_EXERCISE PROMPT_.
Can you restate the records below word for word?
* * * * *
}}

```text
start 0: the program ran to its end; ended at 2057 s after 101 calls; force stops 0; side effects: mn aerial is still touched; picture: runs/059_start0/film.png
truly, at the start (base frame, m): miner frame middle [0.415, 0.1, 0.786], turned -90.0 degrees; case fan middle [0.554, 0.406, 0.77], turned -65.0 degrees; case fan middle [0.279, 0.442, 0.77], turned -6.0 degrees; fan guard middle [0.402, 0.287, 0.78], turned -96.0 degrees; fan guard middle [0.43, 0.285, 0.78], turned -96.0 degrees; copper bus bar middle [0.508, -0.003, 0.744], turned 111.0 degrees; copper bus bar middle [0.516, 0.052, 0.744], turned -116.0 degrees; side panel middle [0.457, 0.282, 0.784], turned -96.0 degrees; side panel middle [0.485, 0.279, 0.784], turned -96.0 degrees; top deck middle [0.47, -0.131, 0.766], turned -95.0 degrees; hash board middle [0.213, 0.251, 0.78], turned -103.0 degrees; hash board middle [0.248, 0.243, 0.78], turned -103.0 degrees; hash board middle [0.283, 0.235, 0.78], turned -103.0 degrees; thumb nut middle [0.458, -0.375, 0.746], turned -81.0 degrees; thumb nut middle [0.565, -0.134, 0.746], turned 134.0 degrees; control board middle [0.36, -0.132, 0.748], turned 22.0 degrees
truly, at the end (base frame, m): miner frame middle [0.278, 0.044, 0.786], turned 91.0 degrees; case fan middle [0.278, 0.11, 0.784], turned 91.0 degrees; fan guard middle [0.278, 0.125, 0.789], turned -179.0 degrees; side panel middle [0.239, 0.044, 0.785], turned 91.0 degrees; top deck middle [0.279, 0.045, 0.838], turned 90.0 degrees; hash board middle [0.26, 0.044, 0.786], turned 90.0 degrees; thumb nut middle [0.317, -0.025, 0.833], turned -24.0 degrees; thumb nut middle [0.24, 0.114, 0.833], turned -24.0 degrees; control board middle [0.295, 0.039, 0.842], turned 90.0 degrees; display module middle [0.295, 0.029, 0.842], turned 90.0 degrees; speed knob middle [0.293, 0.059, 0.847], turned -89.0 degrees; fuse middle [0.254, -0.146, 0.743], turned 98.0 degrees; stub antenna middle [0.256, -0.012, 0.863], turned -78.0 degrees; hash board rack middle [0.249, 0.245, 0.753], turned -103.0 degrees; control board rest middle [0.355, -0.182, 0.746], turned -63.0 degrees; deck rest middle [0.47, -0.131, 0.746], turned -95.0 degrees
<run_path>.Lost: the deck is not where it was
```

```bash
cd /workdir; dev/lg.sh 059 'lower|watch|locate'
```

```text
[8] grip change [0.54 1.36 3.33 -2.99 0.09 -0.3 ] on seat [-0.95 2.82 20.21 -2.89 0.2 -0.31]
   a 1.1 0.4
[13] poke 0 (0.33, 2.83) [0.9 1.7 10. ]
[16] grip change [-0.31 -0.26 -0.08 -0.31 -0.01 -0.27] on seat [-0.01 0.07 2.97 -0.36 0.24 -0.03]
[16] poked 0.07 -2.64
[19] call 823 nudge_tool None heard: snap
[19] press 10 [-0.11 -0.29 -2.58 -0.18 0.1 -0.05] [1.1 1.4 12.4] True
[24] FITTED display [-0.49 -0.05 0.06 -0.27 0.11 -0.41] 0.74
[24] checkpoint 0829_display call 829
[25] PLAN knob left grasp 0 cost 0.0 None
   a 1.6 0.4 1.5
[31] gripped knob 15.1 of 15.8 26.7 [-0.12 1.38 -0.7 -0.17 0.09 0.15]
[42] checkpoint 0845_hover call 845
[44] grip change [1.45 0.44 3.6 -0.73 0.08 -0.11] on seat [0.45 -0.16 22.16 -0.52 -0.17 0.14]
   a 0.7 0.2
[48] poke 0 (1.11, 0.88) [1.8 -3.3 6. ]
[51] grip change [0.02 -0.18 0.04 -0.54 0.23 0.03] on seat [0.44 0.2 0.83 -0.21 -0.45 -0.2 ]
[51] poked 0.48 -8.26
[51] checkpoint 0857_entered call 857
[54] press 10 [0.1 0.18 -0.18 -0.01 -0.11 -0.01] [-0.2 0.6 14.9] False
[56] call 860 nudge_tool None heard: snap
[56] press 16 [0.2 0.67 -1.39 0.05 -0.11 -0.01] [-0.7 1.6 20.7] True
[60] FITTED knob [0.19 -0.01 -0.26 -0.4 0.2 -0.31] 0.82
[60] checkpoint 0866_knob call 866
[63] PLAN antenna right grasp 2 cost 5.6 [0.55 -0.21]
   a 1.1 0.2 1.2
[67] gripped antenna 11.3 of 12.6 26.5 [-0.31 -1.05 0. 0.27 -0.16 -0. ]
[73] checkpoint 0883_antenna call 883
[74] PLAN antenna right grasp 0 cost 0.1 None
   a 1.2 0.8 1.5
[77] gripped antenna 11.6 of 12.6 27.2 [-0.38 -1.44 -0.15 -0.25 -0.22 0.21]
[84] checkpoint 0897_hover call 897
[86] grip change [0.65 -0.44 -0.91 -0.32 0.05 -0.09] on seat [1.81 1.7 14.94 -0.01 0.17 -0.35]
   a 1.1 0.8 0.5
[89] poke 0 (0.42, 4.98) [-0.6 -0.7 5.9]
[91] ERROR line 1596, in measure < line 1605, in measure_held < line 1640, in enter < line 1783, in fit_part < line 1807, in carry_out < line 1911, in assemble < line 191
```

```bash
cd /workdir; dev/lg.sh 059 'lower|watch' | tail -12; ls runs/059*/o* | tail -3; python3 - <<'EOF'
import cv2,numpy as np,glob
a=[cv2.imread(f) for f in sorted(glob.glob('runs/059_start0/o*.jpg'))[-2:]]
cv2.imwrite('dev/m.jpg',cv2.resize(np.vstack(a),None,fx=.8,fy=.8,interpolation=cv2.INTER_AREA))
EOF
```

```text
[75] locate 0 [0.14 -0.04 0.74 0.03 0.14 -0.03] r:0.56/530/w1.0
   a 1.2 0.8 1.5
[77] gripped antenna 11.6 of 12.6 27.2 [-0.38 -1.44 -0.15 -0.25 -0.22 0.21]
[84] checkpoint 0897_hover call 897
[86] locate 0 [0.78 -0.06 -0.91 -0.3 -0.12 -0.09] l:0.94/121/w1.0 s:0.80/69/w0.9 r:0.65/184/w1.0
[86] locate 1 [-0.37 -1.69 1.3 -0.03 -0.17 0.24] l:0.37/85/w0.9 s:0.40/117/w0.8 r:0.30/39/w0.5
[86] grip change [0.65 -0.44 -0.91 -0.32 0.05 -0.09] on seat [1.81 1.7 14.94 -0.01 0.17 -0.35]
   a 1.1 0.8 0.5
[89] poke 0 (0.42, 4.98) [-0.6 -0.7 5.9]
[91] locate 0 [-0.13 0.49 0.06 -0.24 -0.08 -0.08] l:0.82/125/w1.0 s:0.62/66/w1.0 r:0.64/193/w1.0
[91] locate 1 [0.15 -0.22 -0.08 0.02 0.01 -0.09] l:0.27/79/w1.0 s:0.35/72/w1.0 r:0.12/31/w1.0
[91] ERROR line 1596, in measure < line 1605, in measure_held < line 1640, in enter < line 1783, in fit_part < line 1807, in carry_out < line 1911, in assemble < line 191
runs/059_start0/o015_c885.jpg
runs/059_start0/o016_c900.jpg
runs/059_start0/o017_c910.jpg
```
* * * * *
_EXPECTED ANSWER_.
}}

```text
start 0: the program ran to its end; ended at 2057 s after 101 calls; force stops 0; side effects: mn aerial is still touched; picture: runs/059_start0/film.png
truly, at the start (base frame, m): miner frame middle [0.415, 0.1, 0.786], turned -90.0 degrees; case fan middle [0.554, 0.406, 0.77], turned -65.0 degrees; case fan middle [0.279, 0.442, 0.77], turned -6.0 degrees; fan guard middle [0.402, 0.287, 0.78], turned -96.0 degrees; fan guard middle [0.43, 0.285, 0.78], turned -96.0 degrees; copper bus bar middle [0.508, -0.003, 0.744], turned 111.0 degrees; copper bus bar middle [0.516, 0.052, 0.744], turned -116.0 degrees; side panel middle [0.457, 0.282, 0.784], turned -96.0 degrees; side panel middle [0.485, 0.279, 0.784], turned -96.0 degrees; top deck middle [0.47, -0.131, 0.766], turned -95.0 degrees; hash board middle [0.213, 0.251, 0.78], turned -103.0 degrees; hash board middle [0.248, 0.243, 0.78], turned -103.0 degrees; hash board middle [0.283, 0.235, 0.78], turned -103.0 degrees; thumb nut middle [0.458, -0.375, 0.746], turned -81.0 degrees; thumb nut middle [0.565, -0.134, 0.746], turned 134.0 degrees; control board middle [0.36, -0.132, 0.748], turned 22.0 degrees
truly, at the end (base frame, m): miner frame middle [0.278, 0.044, 0.786], turned 91.0 degrees; case fan middle [0.278, 0.11, 0.784], turned 91.0 degrees; fan guard middle [0.278, 0.125, 0.789], turned -179.0 degrees; side panel middle [0.239, 0.044, 0.785], turned 91.0 degrees; top deck middle [0.279, 0.045, 0.838], turned 90.0 degrees; hash board middle [0.26, 0.044, 0.786], turned 90.0 degrees; thumb nut middle [0.317, -0.025, 0.833], turned -24.0 degrees; thumb nut middle [0.24, 0.114, 0.833], turned -24.0 degrees; control board middle [0.295, 0.039, 0.842], turned 90.0 degrees; display module middle [0.295, 0.029, 0.842], turned 90.0 degrees; speed knob middle [0.293, 0.059, 0.847], turned -89.0 degrees; fuse middle [0.254, -0.146, 0.743], turned 98.0 degrees; stub antenna middle [0.256, -0.012, 0.863], turned -78.0 degrees; hash board rack middle [0.249, 0.245, 0.753], turned -103.0 degrees; control board rest middle [0.355, -0.182, 0.746], turned -63.0 degrees; deck rest middle [0.47, -0.131, 0.746], turned -95.0 degrees
<run_path>.Lost: the deck is not where it was
```

```bash
cd /workdir; dev/lg.sh 059 'lower|watch|locate'
```

```text
[8] grip change [0.54 1.36 3.33 -2.99 0.09 -0.3 ] on seat [-0.95 2.82 20.21 -2.89 0.2 -0.31]
   a 1.1 0.4
[13] poke 0 (0.33, 2.83) [0.9 1.7 10. ]
[16] grip change [-0.31 -0.26 -0.08 -0.31 -0.01 -0.27] on seat [-0.01 0.07 2.97 -0.36 0.24 -0.03]
[16] poked 0.07 -2.64
[19] call 823 nudge_tool None heard: snap
[19] press 10 [-0.11 -0.29 -2.58 -0.18 0.1 -0.05] [1.1 1.4 12.4] True
[24] FITTED display [-0.49 -0.05 0.06 -0.27 0.11 -0.41] 0.74
[24] checkpoint 0829_display call 829
[25] PLAN knob left grasp 0 cost 0.0 None
   a 1.6 0.4 1.5
[31] gripped knob 15.1 of 15.8 26.7 [-0.12 1.38 -0.7 -0.17 0.09 0.15]
[42] checkpoint 0845_hover call 845
[44] grip change [1.45 0.44 3.6 -0.73 0.08 -0.11] on seat [0.45 -0.16 22.16 -0.52 -0.17 0.14]
   a 0.7 0.2
[48] poke 0 (1.11, 0.88) [1.8 -3.3 6. ]
[51] grip change [0.02 -0.18 0.04 -0.54 0.23 0.03] on seat [0.44 0.2 0.83 -0.21 -0.45 -0.2 ]
[51] poked 0.48 -8.26
[51] checkpoint 0857_entered call 857
[54] press 10 [0.1 0.18 -0.18 -0.01 -0.11 -0.01] [-0.2 0.6 14.9] False
[56] call 860 nudge_tool None heard: snap
[56] press 16 [0.2 0.67 -1.39 0.05 -0.11 -0.01] [-0.7 1.6 20.7] True
[60] FITTED knob [0.19 -0.01 -0.26 -0.4 0.2 -0.31] 0.82
[60] checkpoint 0866_knob call 866
[63] PLAN antenna right grasp 2 cost 5.6 [0.55 -0.21]
   a 1.1 0.2 1.2
[67] gripped antenna 11.3 of 12.6 26.5 [-0.31 -1.05 0. 0.27 -0.16 -0. ]
[73] checkpoint 0883_antenna call 883
[74] PLAN antenna right grasp 0 cost 0.1 None
   a 1.2 0.8 1.5
[77] gripped antenna 11.6 of 12.6 27.2 [-0.38 -1.44 -0.15 -0.25 -0.22 0.21]
[84] checkpoint 0897_hover call 897
[86] grip change [0.65 -0.44 -0.91 -0.32 0.05 -0.09] on seat [1.81 1.7 14.94 -0.01 0.17 -0.35]
   a 1.1 0.8 0.5
[89] poke 0 (0.42, 4.98) [-0.6 -0.7 5.9]
[91] ERROR line 1596, in measure < line 1605, in measure_held < line 1640, in enter < line 1783, in fit_part < line 1807, in carry_out < line 1911, in assemble < line 191
```

```bash
cd /workdir; dev/lg.sh 059 'lower|watch' | tail -12; ls runs/059*/o* | tail -3; python3 - <<'EOF'
import cv2,numpy as np,glob
a=[cv2.imread(f) for f in sorted(glob.glob('runs/059_start0/o*.jpg'))[-2:]]
cv2.imwrite('dev/m.jpg',cv2.resize(np.vstack(a),None,fx=.8,fy=.8,interpolation=cv2.INTER_AREA))
EOF
```

```text
[75] locate 0 [0.14 -0.04 0.74 0.03 0.14 -0.03] r:0.56/530/w1.0
   a 1.2 0.8 1.5
[77] gripped antenna 11.6 of 12.6 27.2 [-0.38 -1.44 -0.15 -0.25 -0.22 0.21]
[84] checkpoint 0897_hover call 897
[86] locate 0 [0.78 -0.06 -0.91 -0.3 -0.12 -0.09] l:0.94/121/w1.0 s:0.80/69/w0.9 r:0.65/184/w1.0
[86] locate 1 [-0.37 -1.69 1.3 -0.03 -0.17 0.24] l:0.37/85/w0.9 s:0.40/117/w0.8 r:0.30/39/w0.5
[86] grip change [0.65 -0.44 -0.91 -0.32 0.05 -0.09] on seat [1.81 1.7 14.94 -0.01 0.17 -0.35]
   a 1.1 0.8 0.5
[89] poke 0 (0.42, 4.98) [-0.6 -0.7 5.9]
[91] locate 0 [-0.13 0.49 0.06 -0.24 -0.08 -0.08] l:0.82/125/w1.0 s:0.62/66/w1.0 r:0.64/193/w1.0
[91] locate 1 [0.15 -0.22 -0.08 0.02 0.01 -0.09] l:0.27/79/w1.0 s:0.35/72/w1.0 r:0.12/31/w1.0
[91] ERROR line 1596, in measure < line 1605, in measure_held < line 1640, in enter < line 1783, in fit_part < line 1807, in carry_out < line 1911, in assemble < line 191
runs/059_start0/o015_c885.jpg
runs/059_start0/o016_c900.jpg
runs/059_start0/o017_c910.jpg
```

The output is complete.